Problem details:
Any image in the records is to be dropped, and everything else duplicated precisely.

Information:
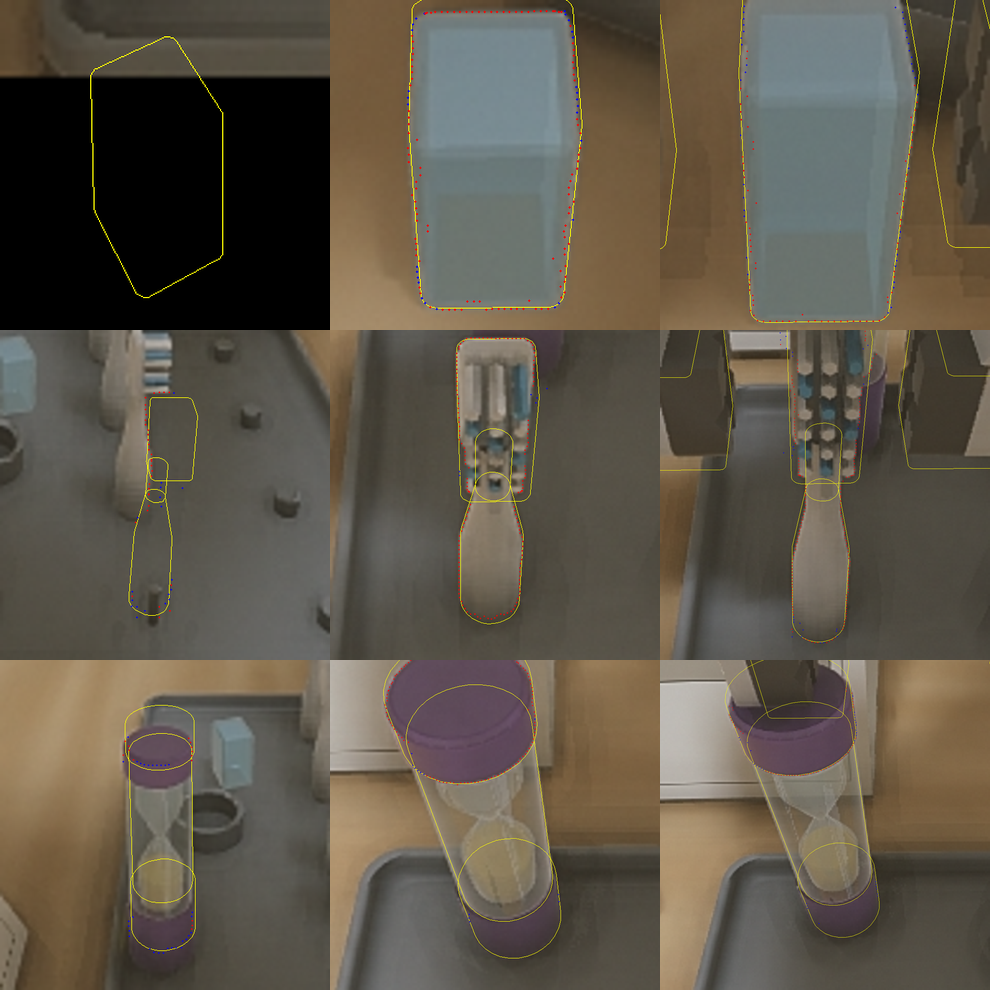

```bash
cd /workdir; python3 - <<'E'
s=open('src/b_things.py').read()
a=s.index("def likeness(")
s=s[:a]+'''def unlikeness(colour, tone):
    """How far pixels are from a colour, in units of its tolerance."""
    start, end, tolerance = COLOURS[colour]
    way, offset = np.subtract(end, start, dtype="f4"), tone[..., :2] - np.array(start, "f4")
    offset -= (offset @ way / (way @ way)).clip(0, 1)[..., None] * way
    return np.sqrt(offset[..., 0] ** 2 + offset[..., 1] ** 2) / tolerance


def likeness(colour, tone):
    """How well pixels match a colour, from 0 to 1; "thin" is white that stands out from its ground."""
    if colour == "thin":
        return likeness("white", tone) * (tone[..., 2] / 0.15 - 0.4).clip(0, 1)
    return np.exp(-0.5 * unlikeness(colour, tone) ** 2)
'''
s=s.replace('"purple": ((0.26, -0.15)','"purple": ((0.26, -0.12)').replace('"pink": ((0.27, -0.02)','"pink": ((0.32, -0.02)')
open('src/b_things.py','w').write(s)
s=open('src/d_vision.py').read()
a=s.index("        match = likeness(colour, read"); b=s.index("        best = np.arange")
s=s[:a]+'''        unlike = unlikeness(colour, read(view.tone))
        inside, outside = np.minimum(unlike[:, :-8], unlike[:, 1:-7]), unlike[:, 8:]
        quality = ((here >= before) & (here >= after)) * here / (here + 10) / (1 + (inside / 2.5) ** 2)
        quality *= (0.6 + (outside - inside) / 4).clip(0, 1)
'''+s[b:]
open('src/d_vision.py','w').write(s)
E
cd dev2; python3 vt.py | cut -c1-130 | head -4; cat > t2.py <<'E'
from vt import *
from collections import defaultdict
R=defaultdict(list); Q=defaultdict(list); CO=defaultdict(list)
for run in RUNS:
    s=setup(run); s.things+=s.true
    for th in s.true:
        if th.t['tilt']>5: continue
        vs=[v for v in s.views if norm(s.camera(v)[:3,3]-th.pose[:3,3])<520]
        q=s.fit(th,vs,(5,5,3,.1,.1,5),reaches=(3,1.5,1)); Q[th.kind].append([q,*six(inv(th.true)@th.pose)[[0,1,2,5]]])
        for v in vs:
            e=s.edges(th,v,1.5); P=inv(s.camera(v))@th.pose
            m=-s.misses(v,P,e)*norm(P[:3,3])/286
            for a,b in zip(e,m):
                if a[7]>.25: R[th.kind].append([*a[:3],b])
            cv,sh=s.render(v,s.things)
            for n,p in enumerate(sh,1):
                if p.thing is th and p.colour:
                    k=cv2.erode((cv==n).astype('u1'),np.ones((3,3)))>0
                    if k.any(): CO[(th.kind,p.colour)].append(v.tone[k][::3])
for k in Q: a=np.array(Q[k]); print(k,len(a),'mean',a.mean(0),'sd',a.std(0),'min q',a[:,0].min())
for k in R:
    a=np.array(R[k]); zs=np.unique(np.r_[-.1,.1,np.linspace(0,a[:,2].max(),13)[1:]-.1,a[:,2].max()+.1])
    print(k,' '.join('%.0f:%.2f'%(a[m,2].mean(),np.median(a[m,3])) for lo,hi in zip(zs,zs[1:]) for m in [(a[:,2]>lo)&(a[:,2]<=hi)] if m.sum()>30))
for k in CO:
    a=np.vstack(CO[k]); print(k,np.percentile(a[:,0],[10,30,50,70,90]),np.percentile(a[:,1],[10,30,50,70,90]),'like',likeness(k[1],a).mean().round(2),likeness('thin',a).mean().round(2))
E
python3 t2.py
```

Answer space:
```bash
cd /workdir; python3 - <<'E'
s=open('src/b_things.py').read()
a=s.index("def likeness(")
s=s[:a]+'''def unlikeness(colour, tone):
    """How far pixels are from a colour, in units of its tolerance."""
    start, end, tolerance = COLOURS[colour]
    way, offset = np.subtract(end, start, dtype="f4"), tone[..., :2] - np.array(start, "f4")
    offset -= (offset @ way / (way @ way)).clip(0, 1)[..., None] * way
    return np.sqrt(offset[..., 0] ** 2 + offset[..., 1] ** 2) / tolerance


def likeness(colour, tone):
    """How well pixels match a colour, from 0 to 1; "thin" is white that stands out from its ground."""
    if colour == "thin":
        return likeness("white", tone) * (tone[..., 2] / 0.15 - 0.4).clip(0, 1)
    return np.exp(-0.5 * unlikeness(colour, tone) ** 2)
'''
s=s.replace('"purple": ((0.26, -0.15)','"purple": ((0.26, -0.12)').replace('"pink": ((0.27, -0.02)','"pink": ((0.32, -0.02)')
open('src/b_things.py','w').write(s)
s=open('src/d_vision.py').read()
a=s.index("        match = likeness(colour, read"); b=s.index("        best = np.arange")
s=s[:a]+'''        unlike = unlikeness(colour, read(view.tone))
        inside, outside = np.minimum(unlike[:, :-8], unlike[:, 1:-7]), unlike[:, 8:]
        quality = ((here >= before) & (here >= after)) * here / (here + 10) / (1 + (inside / 2.5) ** 2)
        quality *= (0.6 + (outside - inside) / 4).clip(0, 1)
'''+s[b:]
open('src/d_vision.py','w').write(s)
E
cd dev2; python3 vt.py | cut -c1-130 | head -4; cat > t2.py <<'E'
from vt import *
from collections import defaultdict
R=defaultdict(list); Q=defaultdict(list); CO=defaultdict(list)
for run in RUNS:
    s=setup(run); s.things+=s.true
    for th in s.true:
        if th.t['tilt']>5: continue
        vs=[v for v in s.views if norm(s.camera(v)[:3,3]-th.pose[:3,3])<520]
        q=s.fit(th,vs,(5,5,3,.1,.1,5),reaches=(3,1.5,1)); Q[th.kind].append([q,*six(inv(th.true)@th.pose)[[0,1,2,5]]])
        for v in vs:
            e=s.edges(th,v,1.5); P=inv(s.camera(v))@th.pose
            m=-s.misses(v,P,e)*norm(P[:3,3])/286
            for a,b in zip(e,m):
                if a[7]>.25: R[th.kind].append([*a[:3],b])
            cv,sh=s.render(v,s.things)
            for n,p in enumerate(sh,1):
                if p.thing is th and p.colour:
                    k=cv2.erode((cv==n).astype('u1'),np.ones((3,3)))>0
                    if k.any(): CO[(th.kind,p.colour)].append(v.tone[k][::3])
for k in Q: a=np.array(Q[k]); print(k,len(a),'mean',a.mean(0),'sd',a.std(0),'min q',a[:,0].min())
for k in R:
    a=np.array(R[k]); zs=np.unique(np.r_[-.1,.1,np.linspace(0,a[:,2].max(),13)[1:]-.1,a[:,2].max()+.1])
    print(k,' '.join('%.0f:%.2f'%(a[m,2].mean(),np.median(a[m,3])) for lo,hi in zip(zs,zs[1:]) for m in [(a[:,2]>lo)&(a[:,2]<=hi)] if m.sum()>30))
for k in CO:
    a=np.vstack(CO[k]); print(k,np.percentile(a[:,0],[10,30,50,70,90]),np.percentile(a[:,1],[10,30,50,70,90]),'like',likeness(k[1],a).mean().round(2),likeness('thin',a).mean().round(2))
E
python3 t2.py
```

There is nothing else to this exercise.